A bilateral investment promotion and protection agreement between South Africa and Zimbabwe is unconstitutional and will be challenged in court, AfriForum said on Wednesday.
”It excludes people [farmers] historically deprived of property as a result of a compulsory acquisition, of land expropriation,” the organisation’s legal representative Willie Spies told a press briefing in Pretoria.
He said the signing of the agreement, scheduled for Friday, would be challenged in the North Gauteng High Court in Pretoria on Thursday.
”The agreement contains a so-called exclusion clause. It’s discrimination, it’s unlawful.”
AgriSA President Johannes Moller said the agreement would not take into account historical ownership of land or agricultural investment up to the date of its signing. Only future investment would be protected, he said.
”It’s unacceptable, the state of current investments will not be protected under this agreement.”
Moller said AgriSA was not against an investment deal, but said there had not been proper consultation about it.
Deon Theron from Zimbabwe’s Commercial Farmers Union said it was a ”huge mistake” to sign the agreement.
”This agreement cannot be signed because it has flaws, serious flaws.”

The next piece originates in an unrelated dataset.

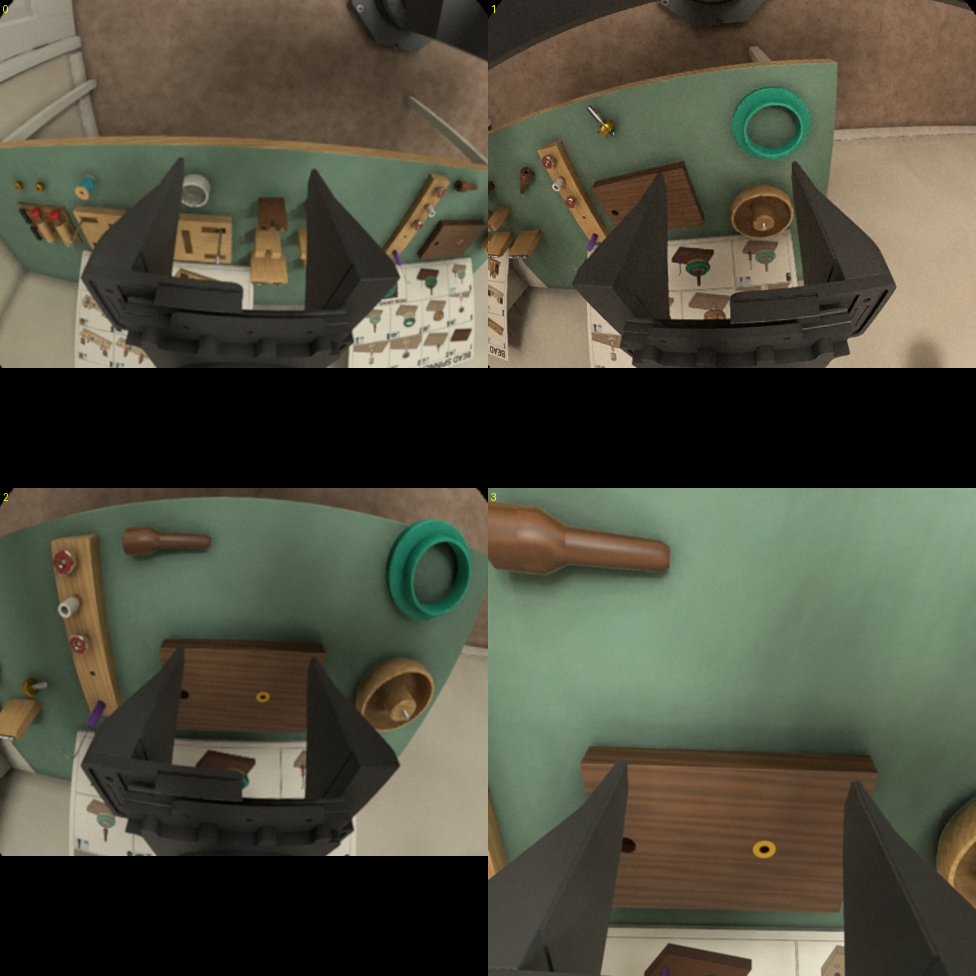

Louis Fick, also from the CPU, said farmers in the neighbouring country had for about eight years asked for government’s involvement.
”Unfortunately we never got that support from the [South African] embassy.”

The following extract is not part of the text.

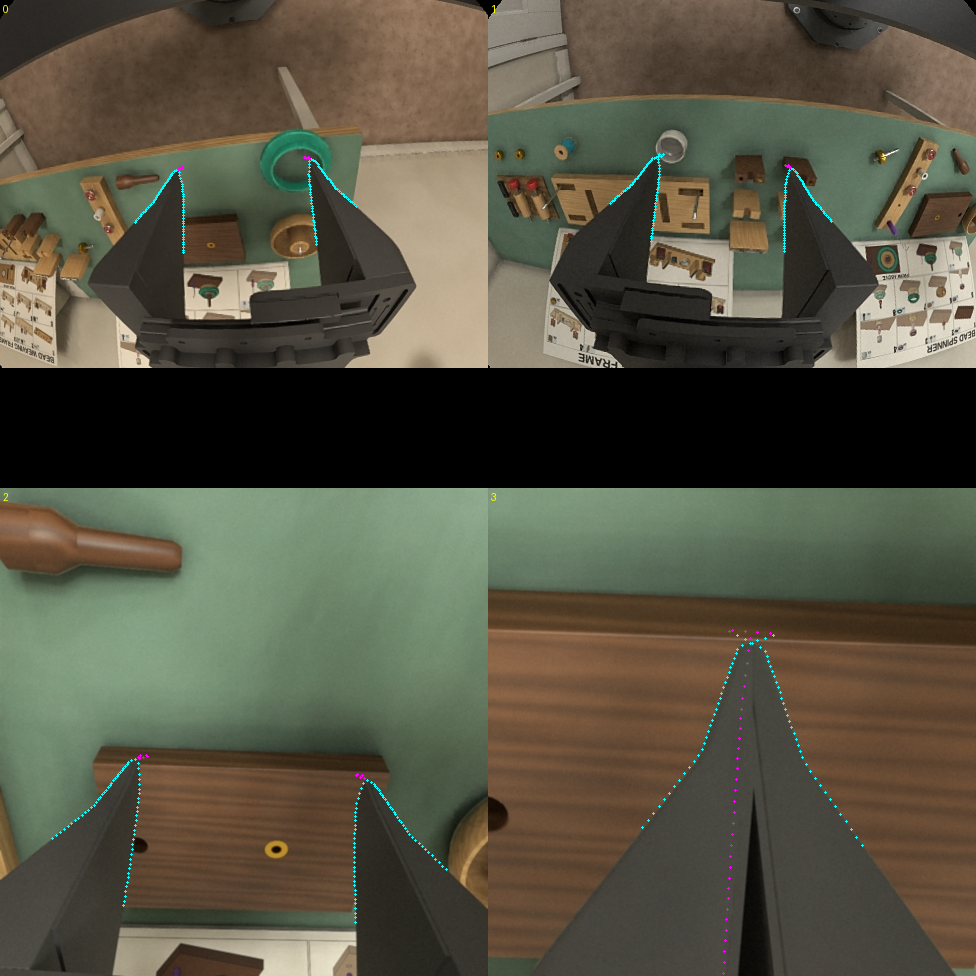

Fick is also facing possible imprisonment in Zimbabwe after he refused to leave his farm.
Spies said if the agreement was signed, it would leave no legal protection for Fick as it would safeguard him against his rights of ownership.
Earlier during the AgriSA conference with frustrated farmers who had lost their farms or faced that possibility, one farmer said he felt betrayed by the Zimbabwean government.

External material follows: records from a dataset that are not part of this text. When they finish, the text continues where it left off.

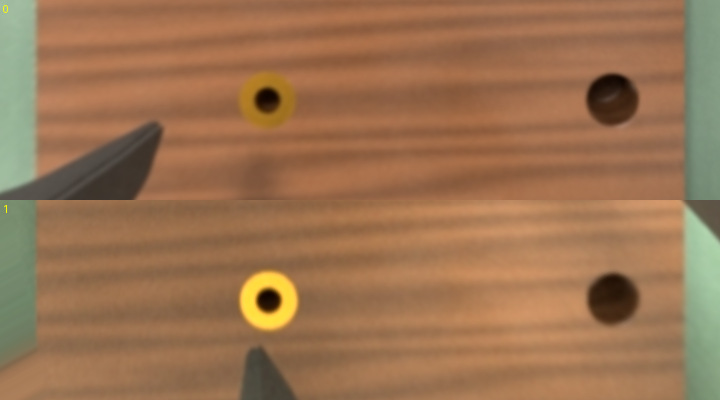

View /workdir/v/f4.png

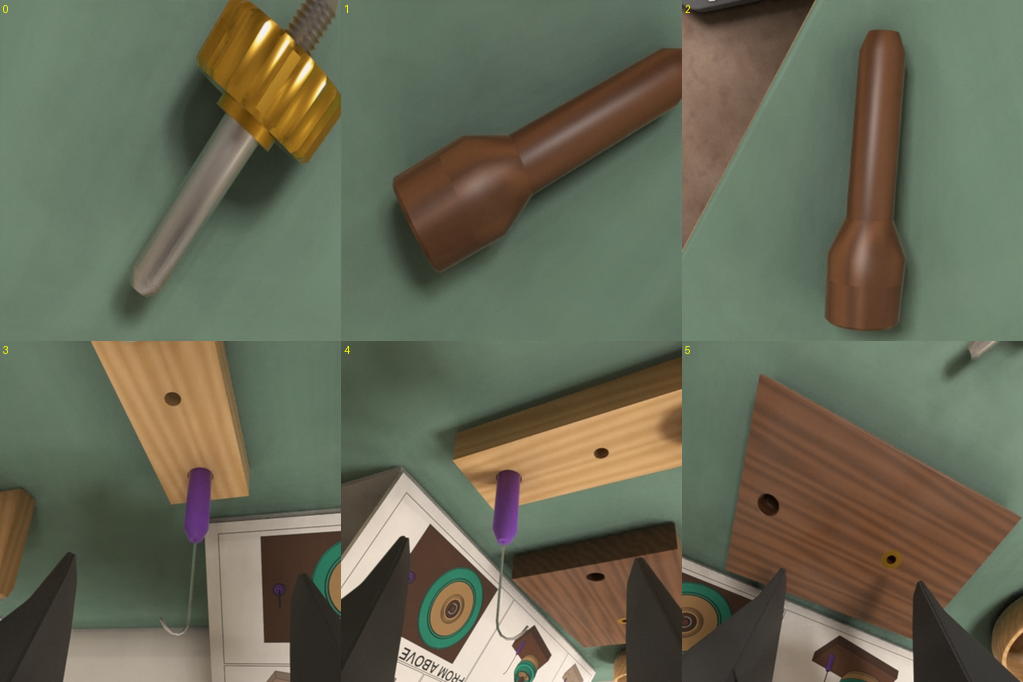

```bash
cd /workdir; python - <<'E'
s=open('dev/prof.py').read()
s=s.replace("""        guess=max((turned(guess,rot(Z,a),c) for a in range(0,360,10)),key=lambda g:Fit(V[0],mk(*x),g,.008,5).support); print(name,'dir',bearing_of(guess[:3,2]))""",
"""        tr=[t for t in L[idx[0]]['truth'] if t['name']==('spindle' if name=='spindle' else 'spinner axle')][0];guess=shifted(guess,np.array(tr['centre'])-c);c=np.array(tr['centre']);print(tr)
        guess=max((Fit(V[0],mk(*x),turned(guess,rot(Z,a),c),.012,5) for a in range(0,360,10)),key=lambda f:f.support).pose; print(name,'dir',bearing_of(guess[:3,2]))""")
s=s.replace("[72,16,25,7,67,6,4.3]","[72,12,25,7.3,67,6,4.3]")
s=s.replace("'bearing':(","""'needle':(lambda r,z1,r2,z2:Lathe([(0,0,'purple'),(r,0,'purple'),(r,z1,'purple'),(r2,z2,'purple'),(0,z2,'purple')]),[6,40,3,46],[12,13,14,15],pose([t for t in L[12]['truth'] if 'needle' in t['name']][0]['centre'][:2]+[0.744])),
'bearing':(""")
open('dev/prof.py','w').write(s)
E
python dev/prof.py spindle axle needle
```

”We were asked [by President Robert Mugabe] to please stay. For 20 to 30 years government was happy to take our taxes. We didn’t change, the government changed.
”It’s 30 years after Robert Mugabe’s words. We believe their must be compensation. Your pension was your farm. I feel genuinely betrayed and I also feel the same about the South African government,” the elderly farmer said.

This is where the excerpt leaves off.